Not Quite “Waiting For Godot”

By Emil van der Poorten –June 5, 2016
Wikipedia describes “Waiting for Godot” “as an absurdist play by Samuel Beckett, in which two characters, Vladimir and Estragon, wait endlessly and in vain for the arrival of someone …”
That quote certainly came to mind the other night when I and the rest of the forty-odd “number holders” languished in the corridor of one of the “channel centres” in a provincial capital.
I had symptoms very similar to a friend who had recently been diagnosed with a detached retina and who had had to undergo complicated (and expensive in a private institution) surgery.
I took the usual Sri Lankan route, phoned the “channel centre,” as these places where patients meet consultants are called, and was given a number: eleven, to be exact.
That was a little off-putting because the consultant began seeing patients at 7:30 in the evening and would not, I assumed, go on for too long given the fact that it must have already been a long (professional) day in ward and operating theatre before arrival at “the centre” which, incidentally bears the name of one of those “important” families of that particular city.
My assumptions were to be turned on their head quickly enough.
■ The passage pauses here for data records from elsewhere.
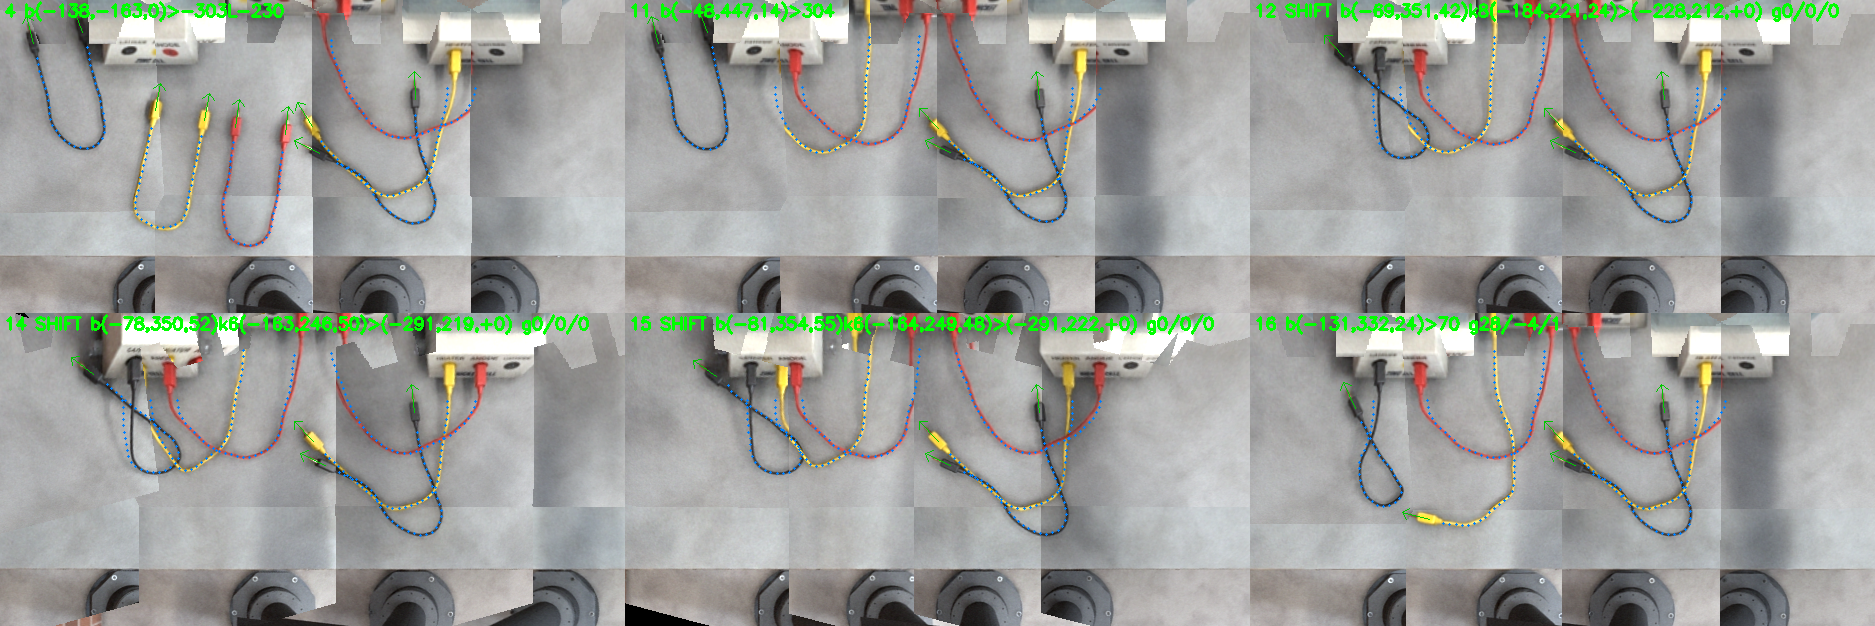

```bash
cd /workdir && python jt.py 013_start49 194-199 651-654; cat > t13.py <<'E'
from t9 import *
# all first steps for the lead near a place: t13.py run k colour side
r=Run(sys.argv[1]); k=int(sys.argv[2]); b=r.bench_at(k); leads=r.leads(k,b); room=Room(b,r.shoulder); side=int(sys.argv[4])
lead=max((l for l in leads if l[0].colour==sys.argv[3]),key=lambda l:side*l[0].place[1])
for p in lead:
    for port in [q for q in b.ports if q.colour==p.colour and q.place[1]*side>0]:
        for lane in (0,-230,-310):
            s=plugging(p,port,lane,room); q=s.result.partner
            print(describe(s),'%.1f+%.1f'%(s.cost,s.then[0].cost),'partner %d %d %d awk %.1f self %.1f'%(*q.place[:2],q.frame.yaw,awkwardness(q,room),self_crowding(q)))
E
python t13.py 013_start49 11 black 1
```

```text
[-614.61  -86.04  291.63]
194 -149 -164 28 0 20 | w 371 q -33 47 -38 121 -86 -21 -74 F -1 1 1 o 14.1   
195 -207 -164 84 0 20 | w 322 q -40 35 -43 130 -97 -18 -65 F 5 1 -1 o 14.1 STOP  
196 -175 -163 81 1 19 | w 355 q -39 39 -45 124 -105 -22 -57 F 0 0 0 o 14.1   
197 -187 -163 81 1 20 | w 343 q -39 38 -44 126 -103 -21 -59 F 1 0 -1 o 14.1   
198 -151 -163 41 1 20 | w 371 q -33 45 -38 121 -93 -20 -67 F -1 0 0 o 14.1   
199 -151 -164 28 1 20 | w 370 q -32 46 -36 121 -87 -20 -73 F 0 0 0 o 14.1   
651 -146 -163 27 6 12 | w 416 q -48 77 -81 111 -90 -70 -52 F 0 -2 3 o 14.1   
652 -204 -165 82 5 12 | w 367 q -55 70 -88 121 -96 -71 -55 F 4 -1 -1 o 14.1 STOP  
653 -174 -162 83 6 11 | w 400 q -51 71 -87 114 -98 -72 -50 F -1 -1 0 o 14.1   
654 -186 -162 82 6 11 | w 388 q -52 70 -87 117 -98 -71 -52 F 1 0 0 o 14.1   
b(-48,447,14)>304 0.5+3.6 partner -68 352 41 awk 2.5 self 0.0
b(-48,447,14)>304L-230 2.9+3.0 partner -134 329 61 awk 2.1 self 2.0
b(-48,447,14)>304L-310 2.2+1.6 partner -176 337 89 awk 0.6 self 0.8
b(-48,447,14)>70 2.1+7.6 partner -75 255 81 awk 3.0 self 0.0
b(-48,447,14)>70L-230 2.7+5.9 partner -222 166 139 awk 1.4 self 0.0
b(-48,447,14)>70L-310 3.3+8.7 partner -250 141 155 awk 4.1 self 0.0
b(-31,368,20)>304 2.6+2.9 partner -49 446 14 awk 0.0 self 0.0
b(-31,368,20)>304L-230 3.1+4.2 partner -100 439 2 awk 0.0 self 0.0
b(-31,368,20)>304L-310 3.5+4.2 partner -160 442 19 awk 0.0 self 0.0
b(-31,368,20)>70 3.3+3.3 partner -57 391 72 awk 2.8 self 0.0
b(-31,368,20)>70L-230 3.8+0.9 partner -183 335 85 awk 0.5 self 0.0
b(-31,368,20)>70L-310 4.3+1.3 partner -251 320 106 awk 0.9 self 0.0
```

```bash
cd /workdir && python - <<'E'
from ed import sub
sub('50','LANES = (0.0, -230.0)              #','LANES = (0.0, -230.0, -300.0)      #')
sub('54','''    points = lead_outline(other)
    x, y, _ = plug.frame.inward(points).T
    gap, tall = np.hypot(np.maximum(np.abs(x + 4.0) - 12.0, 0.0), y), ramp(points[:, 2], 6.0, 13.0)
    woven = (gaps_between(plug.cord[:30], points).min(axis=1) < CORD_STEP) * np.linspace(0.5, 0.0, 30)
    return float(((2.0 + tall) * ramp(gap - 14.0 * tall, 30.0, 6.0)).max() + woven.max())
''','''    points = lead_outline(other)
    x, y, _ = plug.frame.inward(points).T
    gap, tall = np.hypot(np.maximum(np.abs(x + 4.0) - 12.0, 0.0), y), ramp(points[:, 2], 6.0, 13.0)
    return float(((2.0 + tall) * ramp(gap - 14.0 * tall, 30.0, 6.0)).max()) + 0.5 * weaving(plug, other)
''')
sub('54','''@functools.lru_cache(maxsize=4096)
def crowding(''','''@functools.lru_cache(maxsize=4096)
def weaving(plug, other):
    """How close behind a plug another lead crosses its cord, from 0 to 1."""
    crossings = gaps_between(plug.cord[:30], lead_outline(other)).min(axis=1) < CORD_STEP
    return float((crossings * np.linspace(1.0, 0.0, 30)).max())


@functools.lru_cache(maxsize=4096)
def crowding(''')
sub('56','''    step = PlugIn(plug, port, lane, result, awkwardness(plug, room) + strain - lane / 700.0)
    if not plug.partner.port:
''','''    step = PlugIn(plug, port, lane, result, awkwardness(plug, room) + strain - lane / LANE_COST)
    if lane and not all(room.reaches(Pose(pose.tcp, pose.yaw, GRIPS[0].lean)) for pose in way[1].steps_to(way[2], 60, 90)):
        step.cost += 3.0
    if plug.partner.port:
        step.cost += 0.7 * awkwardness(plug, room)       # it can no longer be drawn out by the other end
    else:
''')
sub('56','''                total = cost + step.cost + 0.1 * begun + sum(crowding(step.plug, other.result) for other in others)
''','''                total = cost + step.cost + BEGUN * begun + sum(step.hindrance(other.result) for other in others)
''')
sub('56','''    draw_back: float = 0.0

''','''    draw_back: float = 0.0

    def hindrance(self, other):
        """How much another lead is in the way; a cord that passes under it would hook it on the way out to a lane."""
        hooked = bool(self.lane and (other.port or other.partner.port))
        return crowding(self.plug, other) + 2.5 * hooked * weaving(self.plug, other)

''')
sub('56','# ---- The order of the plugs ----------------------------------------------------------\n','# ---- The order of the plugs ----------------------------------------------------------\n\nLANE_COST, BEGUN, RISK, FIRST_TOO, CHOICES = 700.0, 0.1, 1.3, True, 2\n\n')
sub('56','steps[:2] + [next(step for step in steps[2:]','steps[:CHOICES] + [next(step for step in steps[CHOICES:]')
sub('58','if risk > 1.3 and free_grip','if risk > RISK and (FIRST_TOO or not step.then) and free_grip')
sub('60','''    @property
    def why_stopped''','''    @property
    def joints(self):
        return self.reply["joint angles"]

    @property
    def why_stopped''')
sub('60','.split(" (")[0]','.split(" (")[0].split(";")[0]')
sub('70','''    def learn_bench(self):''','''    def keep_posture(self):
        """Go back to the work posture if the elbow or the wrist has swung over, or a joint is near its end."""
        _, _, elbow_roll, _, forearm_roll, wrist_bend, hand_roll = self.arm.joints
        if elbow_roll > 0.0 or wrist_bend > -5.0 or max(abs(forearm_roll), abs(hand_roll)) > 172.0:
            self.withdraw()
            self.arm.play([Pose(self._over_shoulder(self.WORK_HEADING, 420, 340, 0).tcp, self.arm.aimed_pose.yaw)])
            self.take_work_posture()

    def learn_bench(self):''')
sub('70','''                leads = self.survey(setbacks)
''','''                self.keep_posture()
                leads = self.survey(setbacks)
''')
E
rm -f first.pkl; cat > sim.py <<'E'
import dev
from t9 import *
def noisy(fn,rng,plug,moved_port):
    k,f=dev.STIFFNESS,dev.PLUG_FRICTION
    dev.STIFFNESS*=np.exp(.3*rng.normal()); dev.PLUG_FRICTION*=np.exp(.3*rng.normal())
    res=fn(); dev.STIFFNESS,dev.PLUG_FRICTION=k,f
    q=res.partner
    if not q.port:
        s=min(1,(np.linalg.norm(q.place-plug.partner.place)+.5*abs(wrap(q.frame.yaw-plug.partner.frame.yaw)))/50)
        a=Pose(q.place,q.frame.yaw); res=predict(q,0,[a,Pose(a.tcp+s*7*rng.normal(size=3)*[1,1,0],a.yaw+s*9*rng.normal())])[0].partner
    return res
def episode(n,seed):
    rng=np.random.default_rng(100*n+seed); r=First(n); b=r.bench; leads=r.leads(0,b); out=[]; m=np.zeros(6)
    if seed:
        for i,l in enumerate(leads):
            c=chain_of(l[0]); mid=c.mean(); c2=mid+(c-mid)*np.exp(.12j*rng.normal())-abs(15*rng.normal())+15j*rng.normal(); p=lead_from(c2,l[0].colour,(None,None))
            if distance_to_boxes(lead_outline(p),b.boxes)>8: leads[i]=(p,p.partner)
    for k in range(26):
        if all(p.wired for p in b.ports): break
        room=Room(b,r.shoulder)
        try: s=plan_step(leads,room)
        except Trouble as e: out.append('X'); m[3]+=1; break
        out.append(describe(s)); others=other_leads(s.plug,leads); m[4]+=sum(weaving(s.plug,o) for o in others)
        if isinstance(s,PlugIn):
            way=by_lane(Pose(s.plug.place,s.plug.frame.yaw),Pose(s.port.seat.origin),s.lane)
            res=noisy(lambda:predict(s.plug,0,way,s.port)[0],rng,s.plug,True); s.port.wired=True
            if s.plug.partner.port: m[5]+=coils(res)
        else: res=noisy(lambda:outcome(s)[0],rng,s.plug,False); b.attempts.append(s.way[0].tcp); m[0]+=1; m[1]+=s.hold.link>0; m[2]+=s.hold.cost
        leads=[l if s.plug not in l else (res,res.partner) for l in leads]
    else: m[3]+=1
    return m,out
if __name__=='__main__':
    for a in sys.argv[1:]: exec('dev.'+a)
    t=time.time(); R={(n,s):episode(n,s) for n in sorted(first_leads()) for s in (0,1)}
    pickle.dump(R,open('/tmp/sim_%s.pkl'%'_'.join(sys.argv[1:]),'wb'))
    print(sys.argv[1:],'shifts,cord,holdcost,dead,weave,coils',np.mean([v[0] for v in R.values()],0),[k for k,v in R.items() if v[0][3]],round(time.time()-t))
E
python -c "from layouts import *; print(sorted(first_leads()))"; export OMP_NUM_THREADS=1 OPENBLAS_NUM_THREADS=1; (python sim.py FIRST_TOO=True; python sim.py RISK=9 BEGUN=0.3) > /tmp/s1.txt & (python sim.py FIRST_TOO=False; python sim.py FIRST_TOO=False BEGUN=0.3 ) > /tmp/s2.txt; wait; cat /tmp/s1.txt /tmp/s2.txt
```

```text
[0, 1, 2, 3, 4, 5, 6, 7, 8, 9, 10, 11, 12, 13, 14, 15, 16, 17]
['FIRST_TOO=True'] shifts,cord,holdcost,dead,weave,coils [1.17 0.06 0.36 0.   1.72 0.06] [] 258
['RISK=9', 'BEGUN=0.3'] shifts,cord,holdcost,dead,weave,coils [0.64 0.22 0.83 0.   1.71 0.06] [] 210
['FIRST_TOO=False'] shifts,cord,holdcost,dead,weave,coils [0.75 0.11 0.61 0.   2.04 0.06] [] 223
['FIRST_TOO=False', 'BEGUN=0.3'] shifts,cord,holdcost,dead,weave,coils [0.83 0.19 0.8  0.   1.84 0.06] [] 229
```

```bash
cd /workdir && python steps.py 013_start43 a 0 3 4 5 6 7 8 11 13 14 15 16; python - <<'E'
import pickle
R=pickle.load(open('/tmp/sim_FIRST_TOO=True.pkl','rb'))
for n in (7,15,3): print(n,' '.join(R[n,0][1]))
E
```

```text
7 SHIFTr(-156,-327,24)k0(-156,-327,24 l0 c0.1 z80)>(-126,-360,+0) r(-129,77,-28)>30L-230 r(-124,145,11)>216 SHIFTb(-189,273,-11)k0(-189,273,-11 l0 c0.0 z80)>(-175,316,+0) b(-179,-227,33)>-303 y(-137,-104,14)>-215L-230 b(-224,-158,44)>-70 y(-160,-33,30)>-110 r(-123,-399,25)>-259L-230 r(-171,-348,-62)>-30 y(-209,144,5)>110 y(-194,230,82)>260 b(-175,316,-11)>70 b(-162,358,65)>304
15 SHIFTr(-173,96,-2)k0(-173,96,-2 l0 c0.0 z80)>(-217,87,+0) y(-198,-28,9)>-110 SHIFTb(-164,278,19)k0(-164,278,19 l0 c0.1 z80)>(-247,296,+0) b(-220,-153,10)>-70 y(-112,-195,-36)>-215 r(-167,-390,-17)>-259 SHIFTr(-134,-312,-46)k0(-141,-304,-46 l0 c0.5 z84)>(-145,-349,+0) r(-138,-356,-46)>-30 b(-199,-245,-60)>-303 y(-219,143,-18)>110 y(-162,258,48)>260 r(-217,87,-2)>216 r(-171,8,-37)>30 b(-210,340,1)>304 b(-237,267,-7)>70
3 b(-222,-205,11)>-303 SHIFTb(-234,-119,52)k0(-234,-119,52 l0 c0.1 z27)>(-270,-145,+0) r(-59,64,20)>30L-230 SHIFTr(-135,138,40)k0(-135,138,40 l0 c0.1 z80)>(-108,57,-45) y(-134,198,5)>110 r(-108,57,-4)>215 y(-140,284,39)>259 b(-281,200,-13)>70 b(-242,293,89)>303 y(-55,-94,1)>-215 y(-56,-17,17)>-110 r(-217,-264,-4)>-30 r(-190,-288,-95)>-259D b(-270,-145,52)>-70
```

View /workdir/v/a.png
Despite the fact that I know consultants not to belong in the category of “clock watchers” in the matter of showing up at the times scheduled by them, I arrived a half hour early on a dark and drizzly night which most nights have been for the past little while.
I gave my name, producing, as I always now do, a business card which is expected to do away with the verbal contortions which usually erupt when I have to give that information orally.
Anyway, the officious young lady did get it right, but recorded me only by my first name, something that was not unique to this particular location as I’ve discovered since my return to the country in which I received it.
The fun had only begun.
I moved towards the corridor, jam-packed with humanity awaiting entry into the hallowed chambers in which those who supposedly took the Hippocratic Oath ply their respective trades.
My loss of hearing hasn’t destroyed by ability to read receipts and the one I was given had a female first name. Not a particular problem until I realized that the number allocated to that person was thirty-nine, if I remember right.
Anyway, back to the counter I go in an effort to correct a mistake for which the clerk concerned bore complete responsibility. She, however, appeared most annoyed that I had accepted the wrong receipt and, with a mutter and scowl, dispatched one of her flunkeys in search of the person now carrying a receipt for money paid by Emil and the number eleven on it.